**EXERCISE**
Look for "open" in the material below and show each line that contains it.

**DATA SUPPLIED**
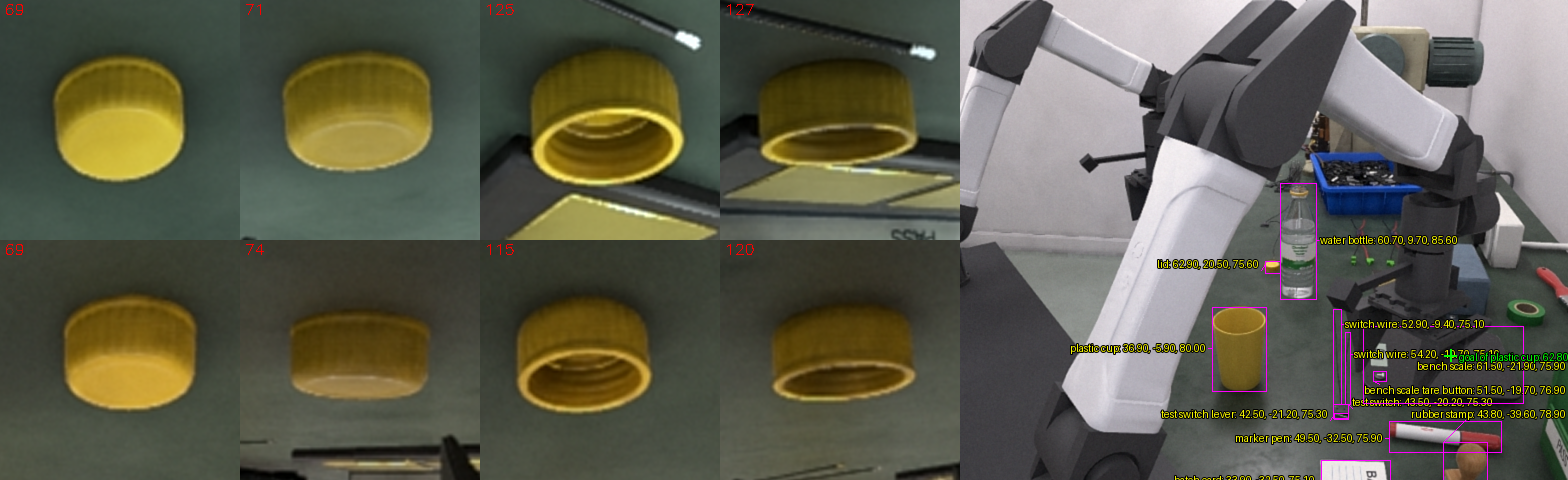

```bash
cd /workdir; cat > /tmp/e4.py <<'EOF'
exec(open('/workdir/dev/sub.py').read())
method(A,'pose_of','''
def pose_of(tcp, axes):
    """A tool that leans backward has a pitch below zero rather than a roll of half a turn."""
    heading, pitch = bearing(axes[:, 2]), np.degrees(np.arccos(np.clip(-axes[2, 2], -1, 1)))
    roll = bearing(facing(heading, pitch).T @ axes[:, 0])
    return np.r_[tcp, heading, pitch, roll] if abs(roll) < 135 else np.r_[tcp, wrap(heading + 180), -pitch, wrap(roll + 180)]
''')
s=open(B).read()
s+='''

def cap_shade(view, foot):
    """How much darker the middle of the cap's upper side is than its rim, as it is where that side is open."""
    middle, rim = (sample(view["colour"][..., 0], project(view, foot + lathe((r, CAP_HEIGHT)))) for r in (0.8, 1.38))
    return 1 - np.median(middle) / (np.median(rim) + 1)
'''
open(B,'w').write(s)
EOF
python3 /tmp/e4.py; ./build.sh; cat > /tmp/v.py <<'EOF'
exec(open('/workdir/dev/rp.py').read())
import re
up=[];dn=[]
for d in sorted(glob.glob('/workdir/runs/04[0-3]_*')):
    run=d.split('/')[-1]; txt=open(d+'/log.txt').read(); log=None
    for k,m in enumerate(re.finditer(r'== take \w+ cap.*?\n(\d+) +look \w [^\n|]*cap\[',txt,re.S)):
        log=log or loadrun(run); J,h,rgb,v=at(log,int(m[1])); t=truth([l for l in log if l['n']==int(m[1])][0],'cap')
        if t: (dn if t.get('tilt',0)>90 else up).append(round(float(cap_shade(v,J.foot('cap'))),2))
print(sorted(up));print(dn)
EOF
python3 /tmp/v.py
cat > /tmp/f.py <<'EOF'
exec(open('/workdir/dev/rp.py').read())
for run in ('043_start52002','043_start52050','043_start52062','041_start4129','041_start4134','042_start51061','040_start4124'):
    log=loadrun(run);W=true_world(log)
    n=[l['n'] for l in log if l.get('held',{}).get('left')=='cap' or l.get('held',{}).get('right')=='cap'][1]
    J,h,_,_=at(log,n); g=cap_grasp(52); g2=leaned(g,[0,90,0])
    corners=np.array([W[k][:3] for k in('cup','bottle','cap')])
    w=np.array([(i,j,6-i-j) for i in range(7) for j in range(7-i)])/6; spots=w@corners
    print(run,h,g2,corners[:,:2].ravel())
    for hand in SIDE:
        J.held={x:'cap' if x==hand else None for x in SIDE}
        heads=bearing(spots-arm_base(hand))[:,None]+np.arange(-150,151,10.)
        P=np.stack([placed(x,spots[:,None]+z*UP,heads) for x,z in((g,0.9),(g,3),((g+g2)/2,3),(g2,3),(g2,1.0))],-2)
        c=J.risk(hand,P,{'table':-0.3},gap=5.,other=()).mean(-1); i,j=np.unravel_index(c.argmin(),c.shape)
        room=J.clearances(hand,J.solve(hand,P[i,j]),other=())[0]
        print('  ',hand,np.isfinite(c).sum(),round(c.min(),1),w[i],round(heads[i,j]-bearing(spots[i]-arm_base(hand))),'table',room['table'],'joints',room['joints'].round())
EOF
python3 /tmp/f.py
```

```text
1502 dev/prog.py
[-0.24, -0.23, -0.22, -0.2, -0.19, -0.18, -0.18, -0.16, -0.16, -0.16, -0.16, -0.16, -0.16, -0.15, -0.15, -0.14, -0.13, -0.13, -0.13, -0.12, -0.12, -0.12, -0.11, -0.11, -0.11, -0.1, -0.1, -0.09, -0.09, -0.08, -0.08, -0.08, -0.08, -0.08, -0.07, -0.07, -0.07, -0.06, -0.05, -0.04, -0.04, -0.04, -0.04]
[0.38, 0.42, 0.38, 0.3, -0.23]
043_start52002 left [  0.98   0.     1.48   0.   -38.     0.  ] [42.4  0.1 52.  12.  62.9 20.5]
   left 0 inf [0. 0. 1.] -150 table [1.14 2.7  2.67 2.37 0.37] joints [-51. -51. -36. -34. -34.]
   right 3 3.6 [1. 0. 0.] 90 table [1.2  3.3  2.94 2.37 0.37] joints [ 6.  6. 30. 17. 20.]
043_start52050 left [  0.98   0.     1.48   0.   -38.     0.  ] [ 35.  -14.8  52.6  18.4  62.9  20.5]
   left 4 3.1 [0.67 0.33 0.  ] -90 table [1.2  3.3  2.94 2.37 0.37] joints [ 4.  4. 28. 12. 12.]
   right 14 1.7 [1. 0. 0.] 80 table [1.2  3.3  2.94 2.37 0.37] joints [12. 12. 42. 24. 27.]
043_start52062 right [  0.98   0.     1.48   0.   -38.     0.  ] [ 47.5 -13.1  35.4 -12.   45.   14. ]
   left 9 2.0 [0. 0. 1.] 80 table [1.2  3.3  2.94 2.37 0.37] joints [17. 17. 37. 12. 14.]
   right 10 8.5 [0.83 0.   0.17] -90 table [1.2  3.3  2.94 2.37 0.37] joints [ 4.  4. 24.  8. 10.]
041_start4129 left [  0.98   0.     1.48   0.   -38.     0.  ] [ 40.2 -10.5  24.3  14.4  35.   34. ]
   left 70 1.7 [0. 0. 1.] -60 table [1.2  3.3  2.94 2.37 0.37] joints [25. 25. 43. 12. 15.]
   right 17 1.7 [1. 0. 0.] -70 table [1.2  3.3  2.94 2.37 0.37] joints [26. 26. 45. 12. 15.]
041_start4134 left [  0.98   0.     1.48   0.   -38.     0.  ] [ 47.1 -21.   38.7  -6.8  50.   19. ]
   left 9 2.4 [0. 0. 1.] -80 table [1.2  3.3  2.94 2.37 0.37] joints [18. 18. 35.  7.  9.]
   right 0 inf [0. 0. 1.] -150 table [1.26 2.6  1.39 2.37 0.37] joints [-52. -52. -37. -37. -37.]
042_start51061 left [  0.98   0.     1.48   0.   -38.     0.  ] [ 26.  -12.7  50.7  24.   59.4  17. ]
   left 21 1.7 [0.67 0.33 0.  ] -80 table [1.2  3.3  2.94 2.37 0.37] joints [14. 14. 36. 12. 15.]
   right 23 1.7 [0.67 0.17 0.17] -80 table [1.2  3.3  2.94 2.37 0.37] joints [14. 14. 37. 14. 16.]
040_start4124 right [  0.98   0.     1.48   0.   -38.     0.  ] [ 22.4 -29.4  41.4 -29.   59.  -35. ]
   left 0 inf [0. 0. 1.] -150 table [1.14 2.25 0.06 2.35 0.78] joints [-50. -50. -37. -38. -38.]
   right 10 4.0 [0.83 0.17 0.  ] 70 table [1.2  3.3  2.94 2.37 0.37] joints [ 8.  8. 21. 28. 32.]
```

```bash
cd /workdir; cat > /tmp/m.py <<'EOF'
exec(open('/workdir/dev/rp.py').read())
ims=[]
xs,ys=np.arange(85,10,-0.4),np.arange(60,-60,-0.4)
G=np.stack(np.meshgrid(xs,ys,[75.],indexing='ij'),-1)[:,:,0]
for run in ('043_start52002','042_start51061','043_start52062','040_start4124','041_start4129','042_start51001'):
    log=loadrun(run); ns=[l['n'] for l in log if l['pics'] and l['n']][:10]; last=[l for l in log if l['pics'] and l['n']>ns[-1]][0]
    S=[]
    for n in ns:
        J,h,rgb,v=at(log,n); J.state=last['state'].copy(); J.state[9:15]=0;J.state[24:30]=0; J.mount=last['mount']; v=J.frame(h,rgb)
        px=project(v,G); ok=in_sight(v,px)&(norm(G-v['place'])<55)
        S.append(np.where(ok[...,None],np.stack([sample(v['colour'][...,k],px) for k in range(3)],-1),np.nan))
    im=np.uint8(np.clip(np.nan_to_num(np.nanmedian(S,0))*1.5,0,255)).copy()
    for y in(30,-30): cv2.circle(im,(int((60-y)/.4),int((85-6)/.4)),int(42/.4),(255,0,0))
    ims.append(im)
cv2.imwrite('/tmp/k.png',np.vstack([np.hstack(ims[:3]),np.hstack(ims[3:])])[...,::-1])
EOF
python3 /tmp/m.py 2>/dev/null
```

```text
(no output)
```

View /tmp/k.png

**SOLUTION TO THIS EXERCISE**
exec(open('/workdir/dev/sub.py').read())
s=open(B).read()
    """How much darker the middle of the cap's upper side is than its rim, as it is where that side is open."""
open(B,'w').write(s)
exec(open('/workdir/dev/rp.py').read())
    run=d.split('/')[-1]; txt=open(d+'/log.txt').read(); log=None
exec(open('/workdir/dev/rp.py').read())
exec(open('/workdir/dev/rp.py').read())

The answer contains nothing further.